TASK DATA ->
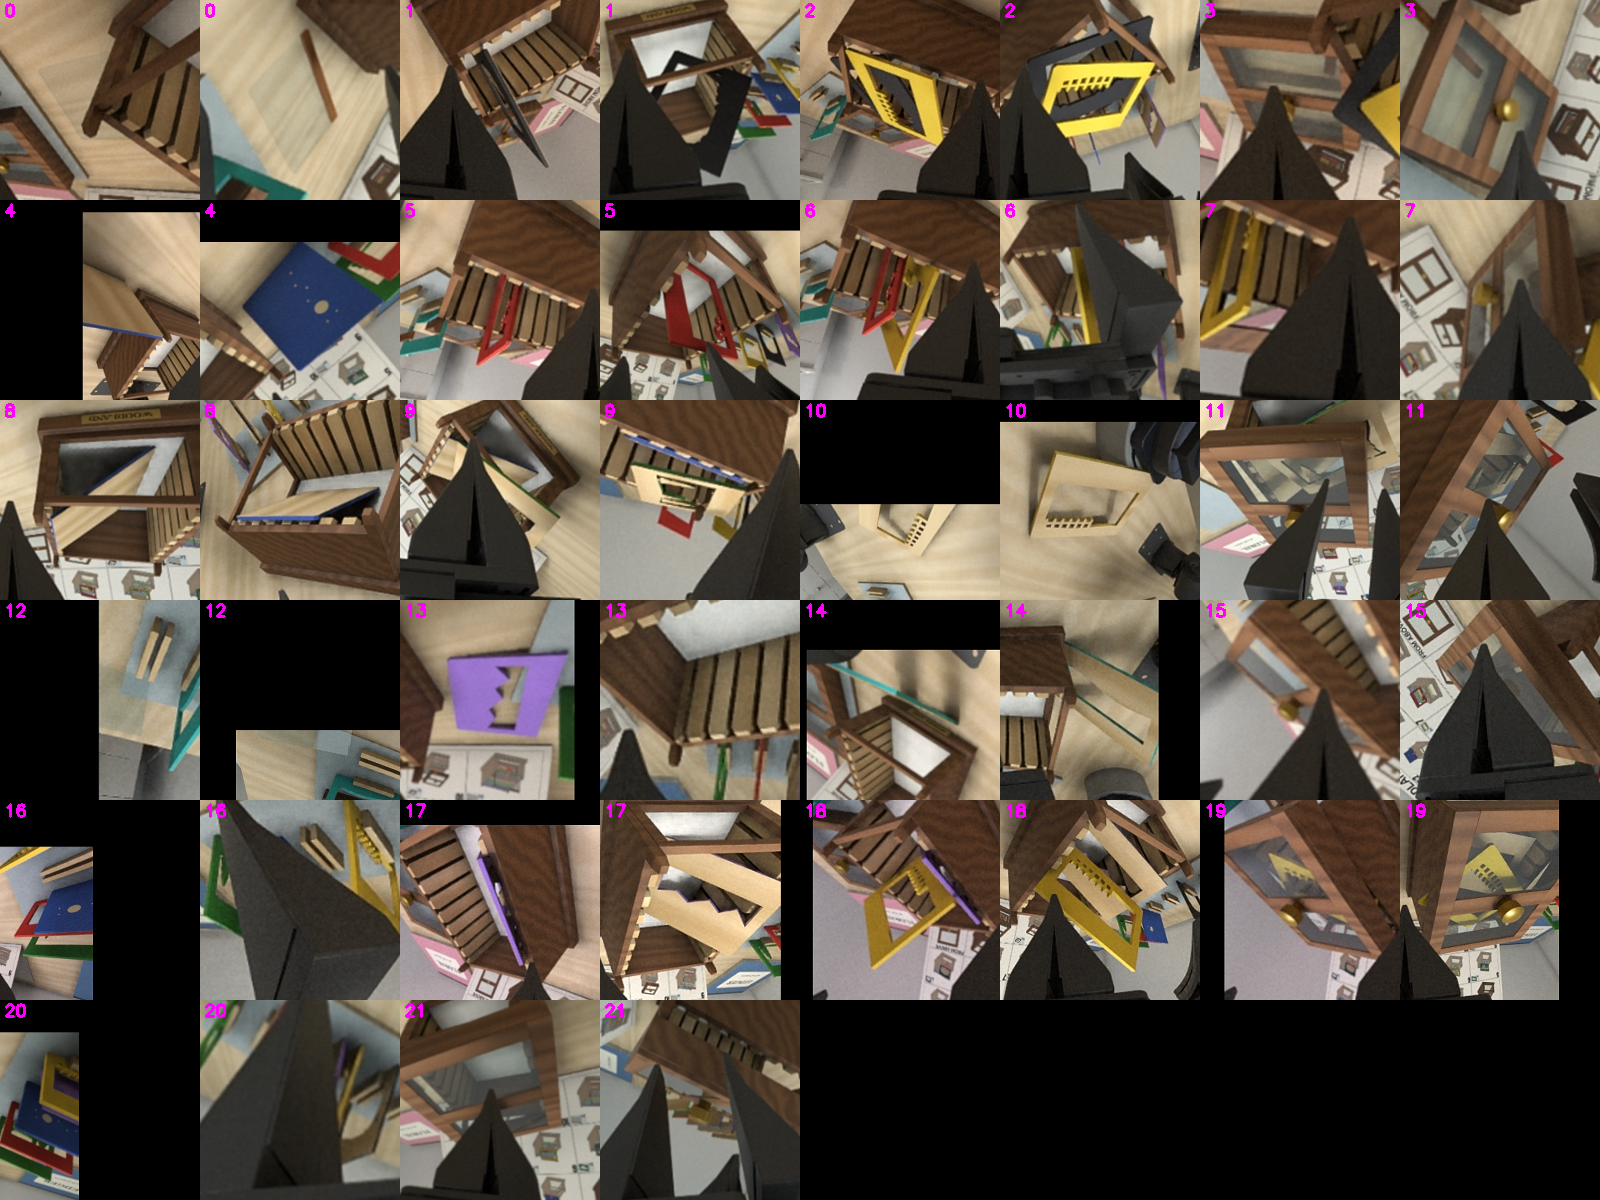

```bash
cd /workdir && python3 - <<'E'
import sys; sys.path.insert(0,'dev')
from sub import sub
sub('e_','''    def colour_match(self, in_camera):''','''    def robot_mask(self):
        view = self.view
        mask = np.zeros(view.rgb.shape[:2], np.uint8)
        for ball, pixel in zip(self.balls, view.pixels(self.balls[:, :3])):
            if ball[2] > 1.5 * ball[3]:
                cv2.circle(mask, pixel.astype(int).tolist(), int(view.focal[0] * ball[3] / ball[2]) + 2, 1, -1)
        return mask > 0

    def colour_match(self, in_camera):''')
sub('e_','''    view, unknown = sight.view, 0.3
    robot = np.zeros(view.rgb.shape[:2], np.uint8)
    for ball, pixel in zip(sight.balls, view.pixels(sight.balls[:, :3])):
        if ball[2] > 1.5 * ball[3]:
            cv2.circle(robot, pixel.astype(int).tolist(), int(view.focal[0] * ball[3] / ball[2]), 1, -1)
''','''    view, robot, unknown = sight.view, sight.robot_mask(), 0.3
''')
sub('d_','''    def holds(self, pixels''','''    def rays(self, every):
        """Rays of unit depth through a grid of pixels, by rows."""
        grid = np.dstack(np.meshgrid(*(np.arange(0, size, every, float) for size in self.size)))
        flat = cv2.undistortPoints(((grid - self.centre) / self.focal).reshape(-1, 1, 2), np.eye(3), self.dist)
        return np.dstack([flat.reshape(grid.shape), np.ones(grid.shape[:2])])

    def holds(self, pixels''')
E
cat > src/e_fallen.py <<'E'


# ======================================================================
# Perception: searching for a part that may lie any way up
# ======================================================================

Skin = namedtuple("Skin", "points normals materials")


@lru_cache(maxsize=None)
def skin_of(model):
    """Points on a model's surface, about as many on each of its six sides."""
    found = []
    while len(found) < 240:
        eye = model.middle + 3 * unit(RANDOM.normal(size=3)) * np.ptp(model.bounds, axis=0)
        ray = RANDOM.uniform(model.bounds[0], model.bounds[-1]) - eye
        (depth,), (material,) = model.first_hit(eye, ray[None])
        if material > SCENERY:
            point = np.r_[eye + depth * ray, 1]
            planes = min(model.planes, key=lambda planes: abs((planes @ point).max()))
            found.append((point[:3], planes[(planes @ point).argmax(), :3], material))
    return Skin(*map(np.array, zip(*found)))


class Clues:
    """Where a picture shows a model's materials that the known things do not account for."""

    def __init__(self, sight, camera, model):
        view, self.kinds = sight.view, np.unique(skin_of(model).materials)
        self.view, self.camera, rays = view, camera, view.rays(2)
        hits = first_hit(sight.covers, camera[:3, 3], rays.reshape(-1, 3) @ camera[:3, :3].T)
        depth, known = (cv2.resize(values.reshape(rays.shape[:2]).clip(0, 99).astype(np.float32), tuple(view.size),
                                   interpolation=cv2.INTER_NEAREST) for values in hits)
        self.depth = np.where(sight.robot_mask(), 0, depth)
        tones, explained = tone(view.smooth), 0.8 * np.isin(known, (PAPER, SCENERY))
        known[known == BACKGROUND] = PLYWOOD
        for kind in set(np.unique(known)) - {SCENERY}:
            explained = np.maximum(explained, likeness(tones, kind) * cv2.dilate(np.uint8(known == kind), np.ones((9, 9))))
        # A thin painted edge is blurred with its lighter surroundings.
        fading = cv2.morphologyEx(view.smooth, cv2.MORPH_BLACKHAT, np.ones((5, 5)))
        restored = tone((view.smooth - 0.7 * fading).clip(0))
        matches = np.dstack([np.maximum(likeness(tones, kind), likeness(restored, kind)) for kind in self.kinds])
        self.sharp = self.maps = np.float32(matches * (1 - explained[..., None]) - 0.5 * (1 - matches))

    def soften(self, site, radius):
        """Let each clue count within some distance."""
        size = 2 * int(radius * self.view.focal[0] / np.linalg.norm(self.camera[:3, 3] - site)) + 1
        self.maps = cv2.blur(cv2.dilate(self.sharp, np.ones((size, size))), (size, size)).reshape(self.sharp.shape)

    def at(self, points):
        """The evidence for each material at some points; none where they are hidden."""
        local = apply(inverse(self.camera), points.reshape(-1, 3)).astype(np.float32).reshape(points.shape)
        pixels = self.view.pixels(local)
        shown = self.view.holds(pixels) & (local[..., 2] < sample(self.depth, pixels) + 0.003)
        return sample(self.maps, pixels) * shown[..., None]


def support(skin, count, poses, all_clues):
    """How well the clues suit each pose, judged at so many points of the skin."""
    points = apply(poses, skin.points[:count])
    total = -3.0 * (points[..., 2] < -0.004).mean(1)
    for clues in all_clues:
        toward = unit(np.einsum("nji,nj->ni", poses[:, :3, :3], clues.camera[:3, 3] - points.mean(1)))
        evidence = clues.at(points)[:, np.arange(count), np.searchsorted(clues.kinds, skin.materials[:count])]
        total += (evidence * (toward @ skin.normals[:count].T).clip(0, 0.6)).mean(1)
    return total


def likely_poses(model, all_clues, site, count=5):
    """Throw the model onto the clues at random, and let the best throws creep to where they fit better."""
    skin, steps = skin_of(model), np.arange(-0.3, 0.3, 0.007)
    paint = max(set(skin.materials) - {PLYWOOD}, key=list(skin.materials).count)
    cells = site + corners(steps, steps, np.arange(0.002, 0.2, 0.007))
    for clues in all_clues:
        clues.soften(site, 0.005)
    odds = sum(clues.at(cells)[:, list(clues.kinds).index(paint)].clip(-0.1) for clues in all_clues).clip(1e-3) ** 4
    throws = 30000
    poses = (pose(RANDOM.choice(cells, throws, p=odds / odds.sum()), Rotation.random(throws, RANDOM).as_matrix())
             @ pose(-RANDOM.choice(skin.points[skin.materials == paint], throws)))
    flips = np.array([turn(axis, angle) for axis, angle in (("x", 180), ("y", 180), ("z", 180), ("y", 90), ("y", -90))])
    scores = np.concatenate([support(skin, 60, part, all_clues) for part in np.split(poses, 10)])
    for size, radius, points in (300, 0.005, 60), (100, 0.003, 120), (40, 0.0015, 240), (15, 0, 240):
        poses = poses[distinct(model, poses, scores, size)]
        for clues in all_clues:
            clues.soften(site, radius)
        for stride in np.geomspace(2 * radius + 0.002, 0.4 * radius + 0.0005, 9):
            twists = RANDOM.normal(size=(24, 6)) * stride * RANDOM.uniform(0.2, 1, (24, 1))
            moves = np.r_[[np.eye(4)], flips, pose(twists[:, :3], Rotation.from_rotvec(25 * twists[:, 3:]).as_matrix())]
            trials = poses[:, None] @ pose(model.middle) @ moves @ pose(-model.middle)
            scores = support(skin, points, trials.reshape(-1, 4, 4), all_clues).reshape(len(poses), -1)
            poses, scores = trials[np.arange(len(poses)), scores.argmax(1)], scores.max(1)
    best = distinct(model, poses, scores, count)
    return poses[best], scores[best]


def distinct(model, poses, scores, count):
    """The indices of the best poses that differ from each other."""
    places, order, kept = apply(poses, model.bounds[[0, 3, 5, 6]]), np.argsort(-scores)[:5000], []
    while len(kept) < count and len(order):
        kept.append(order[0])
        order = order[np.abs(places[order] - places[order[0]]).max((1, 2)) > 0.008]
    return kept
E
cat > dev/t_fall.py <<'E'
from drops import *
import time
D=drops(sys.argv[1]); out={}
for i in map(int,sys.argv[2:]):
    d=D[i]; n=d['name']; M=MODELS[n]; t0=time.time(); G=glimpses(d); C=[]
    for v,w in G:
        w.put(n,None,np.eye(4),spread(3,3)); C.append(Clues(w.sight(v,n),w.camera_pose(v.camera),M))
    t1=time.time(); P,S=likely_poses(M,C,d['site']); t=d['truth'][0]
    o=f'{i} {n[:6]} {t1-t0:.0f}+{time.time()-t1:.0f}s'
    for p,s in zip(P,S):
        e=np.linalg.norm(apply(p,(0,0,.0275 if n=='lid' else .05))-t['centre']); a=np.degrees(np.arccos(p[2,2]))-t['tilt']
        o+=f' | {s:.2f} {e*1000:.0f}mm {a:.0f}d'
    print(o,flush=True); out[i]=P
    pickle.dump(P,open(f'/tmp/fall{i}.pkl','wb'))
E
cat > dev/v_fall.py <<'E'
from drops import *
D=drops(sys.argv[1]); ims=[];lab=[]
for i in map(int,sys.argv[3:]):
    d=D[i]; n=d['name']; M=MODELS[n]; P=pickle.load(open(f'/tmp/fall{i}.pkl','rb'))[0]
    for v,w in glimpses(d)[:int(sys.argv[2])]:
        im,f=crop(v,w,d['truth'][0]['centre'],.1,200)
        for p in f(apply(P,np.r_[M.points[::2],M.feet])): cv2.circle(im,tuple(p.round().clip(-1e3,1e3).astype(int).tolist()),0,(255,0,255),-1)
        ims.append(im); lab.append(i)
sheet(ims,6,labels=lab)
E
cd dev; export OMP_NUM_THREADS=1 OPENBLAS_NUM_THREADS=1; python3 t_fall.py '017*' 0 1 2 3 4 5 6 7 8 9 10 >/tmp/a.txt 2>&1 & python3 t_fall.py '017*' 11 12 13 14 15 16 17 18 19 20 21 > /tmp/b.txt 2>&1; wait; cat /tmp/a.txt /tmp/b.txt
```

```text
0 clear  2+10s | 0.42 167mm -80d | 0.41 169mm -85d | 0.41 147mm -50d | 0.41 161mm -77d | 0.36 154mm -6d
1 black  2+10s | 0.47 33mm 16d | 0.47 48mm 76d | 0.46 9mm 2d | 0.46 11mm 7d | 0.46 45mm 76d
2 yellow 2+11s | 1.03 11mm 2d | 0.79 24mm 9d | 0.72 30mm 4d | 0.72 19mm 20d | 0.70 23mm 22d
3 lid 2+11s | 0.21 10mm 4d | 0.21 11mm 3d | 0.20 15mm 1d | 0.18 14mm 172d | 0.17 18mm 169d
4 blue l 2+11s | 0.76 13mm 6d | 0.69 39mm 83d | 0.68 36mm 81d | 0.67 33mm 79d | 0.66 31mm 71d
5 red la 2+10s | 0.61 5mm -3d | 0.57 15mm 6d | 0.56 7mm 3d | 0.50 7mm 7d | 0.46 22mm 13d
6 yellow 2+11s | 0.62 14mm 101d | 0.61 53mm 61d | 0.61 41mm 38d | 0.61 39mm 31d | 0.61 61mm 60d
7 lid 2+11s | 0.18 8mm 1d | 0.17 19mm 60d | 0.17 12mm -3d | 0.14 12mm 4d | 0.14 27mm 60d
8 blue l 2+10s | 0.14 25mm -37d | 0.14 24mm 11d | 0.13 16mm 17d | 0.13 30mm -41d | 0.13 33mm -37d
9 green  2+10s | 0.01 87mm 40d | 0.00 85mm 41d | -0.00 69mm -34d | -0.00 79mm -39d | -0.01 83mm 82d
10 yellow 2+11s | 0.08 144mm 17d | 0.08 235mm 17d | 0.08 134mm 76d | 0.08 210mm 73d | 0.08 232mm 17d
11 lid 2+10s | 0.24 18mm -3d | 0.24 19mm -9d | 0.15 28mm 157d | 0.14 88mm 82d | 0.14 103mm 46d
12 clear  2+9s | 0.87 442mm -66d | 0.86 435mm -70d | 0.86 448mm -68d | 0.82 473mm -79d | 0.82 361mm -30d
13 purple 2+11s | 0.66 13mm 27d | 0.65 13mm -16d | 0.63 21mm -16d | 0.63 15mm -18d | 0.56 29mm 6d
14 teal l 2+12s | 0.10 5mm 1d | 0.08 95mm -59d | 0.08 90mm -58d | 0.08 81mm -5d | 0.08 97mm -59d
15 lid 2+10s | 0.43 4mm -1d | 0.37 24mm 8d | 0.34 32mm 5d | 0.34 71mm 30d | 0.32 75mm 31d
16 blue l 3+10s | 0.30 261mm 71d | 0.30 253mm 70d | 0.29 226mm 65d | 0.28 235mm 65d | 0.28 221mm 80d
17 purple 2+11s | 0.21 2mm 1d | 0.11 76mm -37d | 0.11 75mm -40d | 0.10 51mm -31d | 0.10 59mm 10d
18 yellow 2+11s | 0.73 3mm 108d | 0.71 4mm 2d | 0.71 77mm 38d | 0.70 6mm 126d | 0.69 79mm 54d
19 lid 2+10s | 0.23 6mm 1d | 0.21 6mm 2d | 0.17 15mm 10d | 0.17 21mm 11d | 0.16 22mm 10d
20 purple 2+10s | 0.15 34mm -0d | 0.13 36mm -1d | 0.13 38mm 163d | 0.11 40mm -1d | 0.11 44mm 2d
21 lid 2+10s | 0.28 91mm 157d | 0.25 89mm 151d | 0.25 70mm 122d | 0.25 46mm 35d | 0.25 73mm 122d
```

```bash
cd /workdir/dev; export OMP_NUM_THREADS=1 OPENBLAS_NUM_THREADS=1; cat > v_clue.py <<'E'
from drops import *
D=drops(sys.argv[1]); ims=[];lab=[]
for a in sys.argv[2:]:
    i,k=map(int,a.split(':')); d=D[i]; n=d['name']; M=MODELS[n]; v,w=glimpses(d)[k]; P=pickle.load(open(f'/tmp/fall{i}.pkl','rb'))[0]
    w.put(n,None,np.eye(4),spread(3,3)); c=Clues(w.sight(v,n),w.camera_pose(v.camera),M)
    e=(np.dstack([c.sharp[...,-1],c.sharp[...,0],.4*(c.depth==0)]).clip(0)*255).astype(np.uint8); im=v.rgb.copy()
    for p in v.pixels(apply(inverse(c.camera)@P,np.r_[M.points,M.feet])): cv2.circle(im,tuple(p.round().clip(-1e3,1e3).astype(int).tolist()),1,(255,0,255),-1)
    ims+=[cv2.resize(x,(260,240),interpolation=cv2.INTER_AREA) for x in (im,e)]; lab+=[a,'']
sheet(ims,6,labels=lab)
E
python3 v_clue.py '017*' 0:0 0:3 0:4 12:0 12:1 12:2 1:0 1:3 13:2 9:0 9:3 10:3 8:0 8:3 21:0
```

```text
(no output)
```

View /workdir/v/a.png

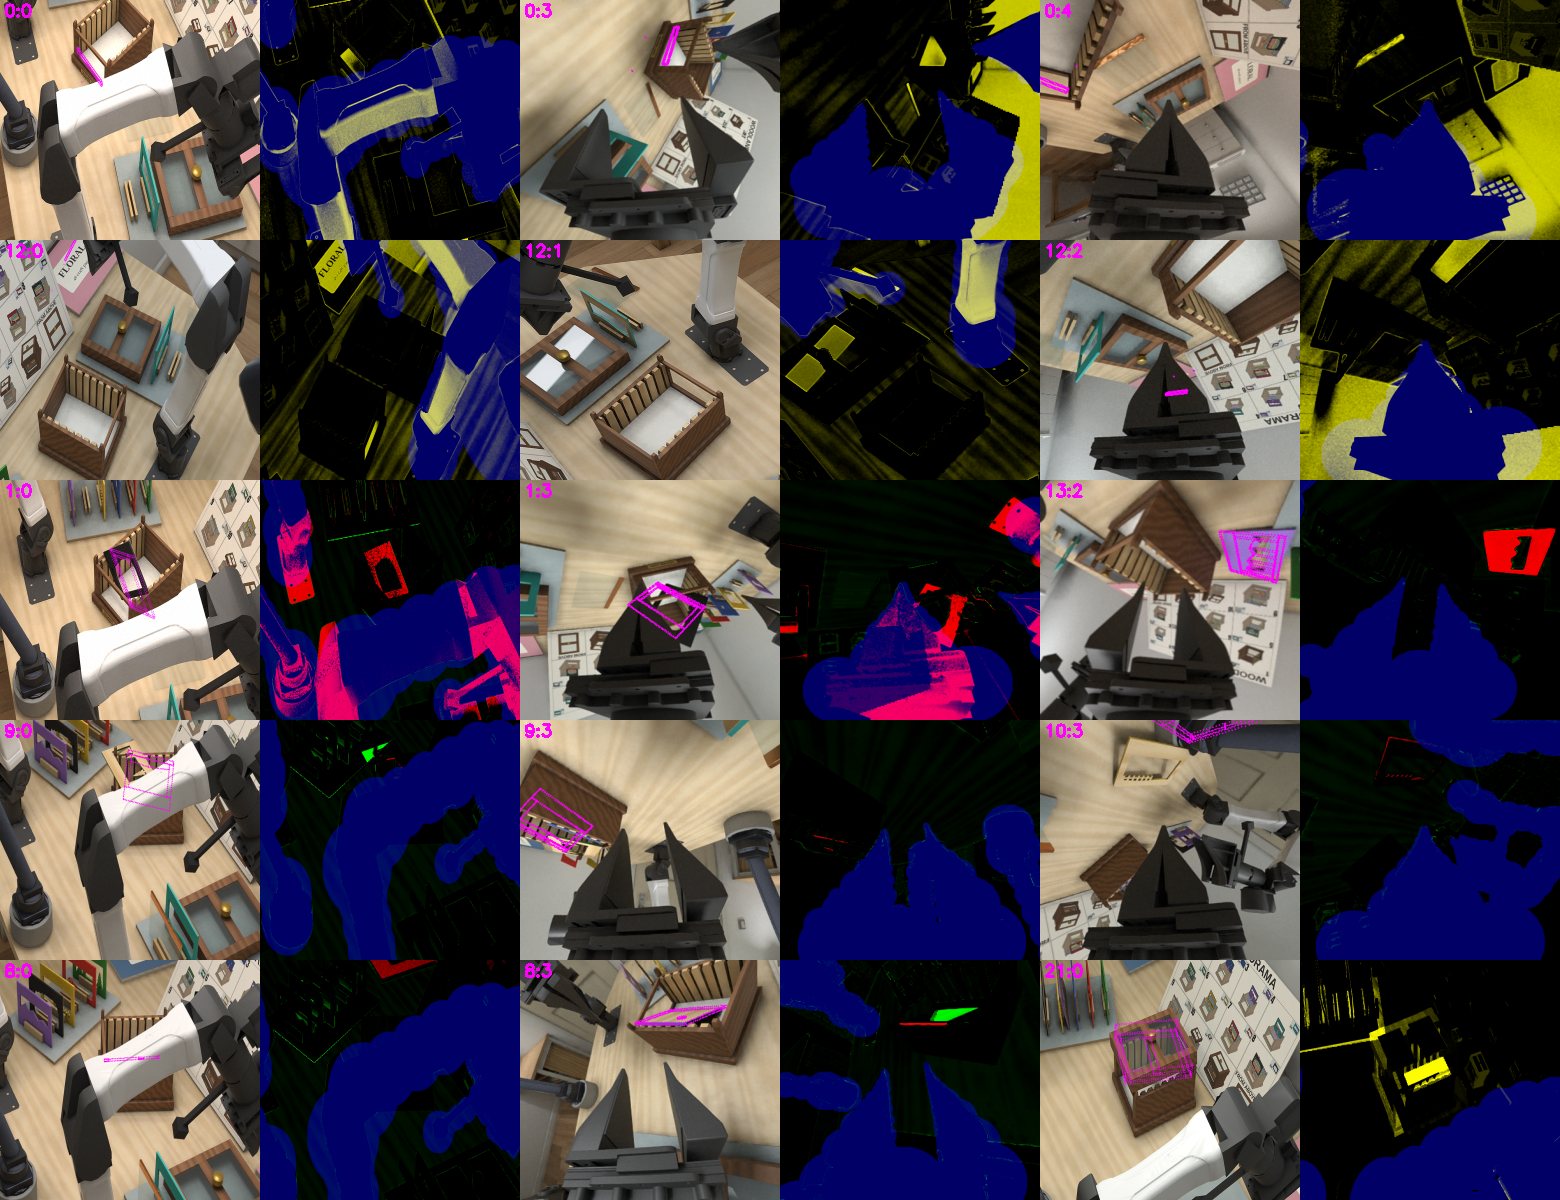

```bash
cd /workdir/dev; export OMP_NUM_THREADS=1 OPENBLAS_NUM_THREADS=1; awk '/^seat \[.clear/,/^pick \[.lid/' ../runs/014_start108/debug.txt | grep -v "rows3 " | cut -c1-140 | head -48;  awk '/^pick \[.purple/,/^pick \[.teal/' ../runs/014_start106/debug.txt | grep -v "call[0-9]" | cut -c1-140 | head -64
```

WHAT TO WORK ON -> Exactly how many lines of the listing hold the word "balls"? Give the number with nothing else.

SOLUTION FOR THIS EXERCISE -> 2